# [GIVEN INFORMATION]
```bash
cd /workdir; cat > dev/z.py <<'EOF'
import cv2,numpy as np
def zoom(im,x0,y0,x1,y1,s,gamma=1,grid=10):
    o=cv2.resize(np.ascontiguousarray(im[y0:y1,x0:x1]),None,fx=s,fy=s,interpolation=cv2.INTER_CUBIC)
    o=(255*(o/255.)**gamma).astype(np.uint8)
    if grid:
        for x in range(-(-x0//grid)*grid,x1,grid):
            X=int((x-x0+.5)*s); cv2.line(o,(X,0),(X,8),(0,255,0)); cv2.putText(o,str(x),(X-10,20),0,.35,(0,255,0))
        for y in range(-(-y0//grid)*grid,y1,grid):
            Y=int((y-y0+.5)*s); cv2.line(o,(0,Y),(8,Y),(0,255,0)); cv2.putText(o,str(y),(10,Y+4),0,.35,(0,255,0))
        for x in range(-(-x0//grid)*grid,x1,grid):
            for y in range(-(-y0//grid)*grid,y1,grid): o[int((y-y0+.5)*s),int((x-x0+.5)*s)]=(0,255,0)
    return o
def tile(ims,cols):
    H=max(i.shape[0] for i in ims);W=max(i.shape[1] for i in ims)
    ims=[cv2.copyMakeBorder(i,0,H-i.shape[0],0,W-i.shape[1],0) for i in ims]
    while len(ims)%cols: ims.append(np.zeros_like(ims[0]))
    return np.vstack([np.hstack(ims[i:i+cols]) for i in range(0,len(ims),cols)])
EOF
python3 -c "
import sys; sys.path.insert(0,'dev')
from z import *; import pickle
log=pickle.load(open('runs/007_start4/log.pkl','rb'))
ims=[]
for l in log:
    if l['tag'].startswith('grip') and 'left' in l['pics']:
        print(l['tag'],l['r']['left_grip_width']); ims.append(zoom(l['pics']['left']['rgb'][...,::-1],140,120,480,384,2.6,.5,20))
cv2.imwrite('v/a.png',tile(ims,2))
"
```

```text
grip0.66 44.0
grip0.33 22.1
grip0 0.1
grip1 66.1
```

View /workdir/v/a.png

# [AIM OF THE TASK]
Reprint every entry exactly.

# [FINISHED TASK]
```bash
cd /workdir; cat > dev/z.py <<'EOF'
import cv2,numpy as np
def zoom(im,x0,y0,x1,y1,s,gamma=1,grid=10):
    o=cv2.resize(np.ascontiguousarray(im[y0:y1,x0:x1]),None,fx=s,fy=s,interpolation=cv2.INTER_CUBIC)
    o=(255*(o/255.)**gamma).astype(np.uint8)
    if grid:
        for x in range(-(-x0//grid)*grid,x1,grid):
            X=int((x-x0+.5)*s); cv2.line(o,(X,0),(X,8),(0,255,0)); cv2.putText(o,str(x),(X-10,20),0,.35,(0,255,0))
        for y in range(-(-y0//grid)*grid,y1,grid):
            Y=int((y-y0+.5)*s); cv2.line(o,(0,Y),(8,Y),(0,255,0)); cv2.putText(o,str(y),(10,Y+4),0,.35,(0,255,0))
        for x in range(-(-x0//grid)*grid,x1,grid):
            for y in range(-(-y0//grid)*grid,y1,grid): o[int((y-y0+.5)*s),int((x-x0+.5)*s)]=(0,255,0)
    return o
def tile(ims,cols):
    H=max(i.shape[0] for i in ims);W=max(i.shape[1] for i in ims)
    ims=[cv2.copyMakeBorder(i,0,H-i.shape[0],0,W-i.shape[1],0) for i in ims]
    while len(ims)%cols: ims.append(np.zeros_like(ims[0]))
    return np.vstack([np.hstack(ims[i:i+cols]) for i in range(0,len(ims),cols)])
EOF
python3 -c "
import sys; sys.path.insert(0,'dev')
from z import *; import pickle
log=pickle.load(open('runs/007_start4/log.pkl','rb'))
ims=[]
for l in log:
    if l['tag'].startswith('grip') and 'left' in l['pics']:
        print(l['tag'],l['r']['left_grip_width']); ims.append(zoom(l['pics']['left']['rgb'][...,::-1],140,120,480,384,2.6,.5,20))
cv2.imwrite('v/a.png',tile(ims,2))
"
```

```text
grip0.66 44.0
grip0.33 22.1
grip0 0.1
grip1 66.1
```

View /workdir/v/a.png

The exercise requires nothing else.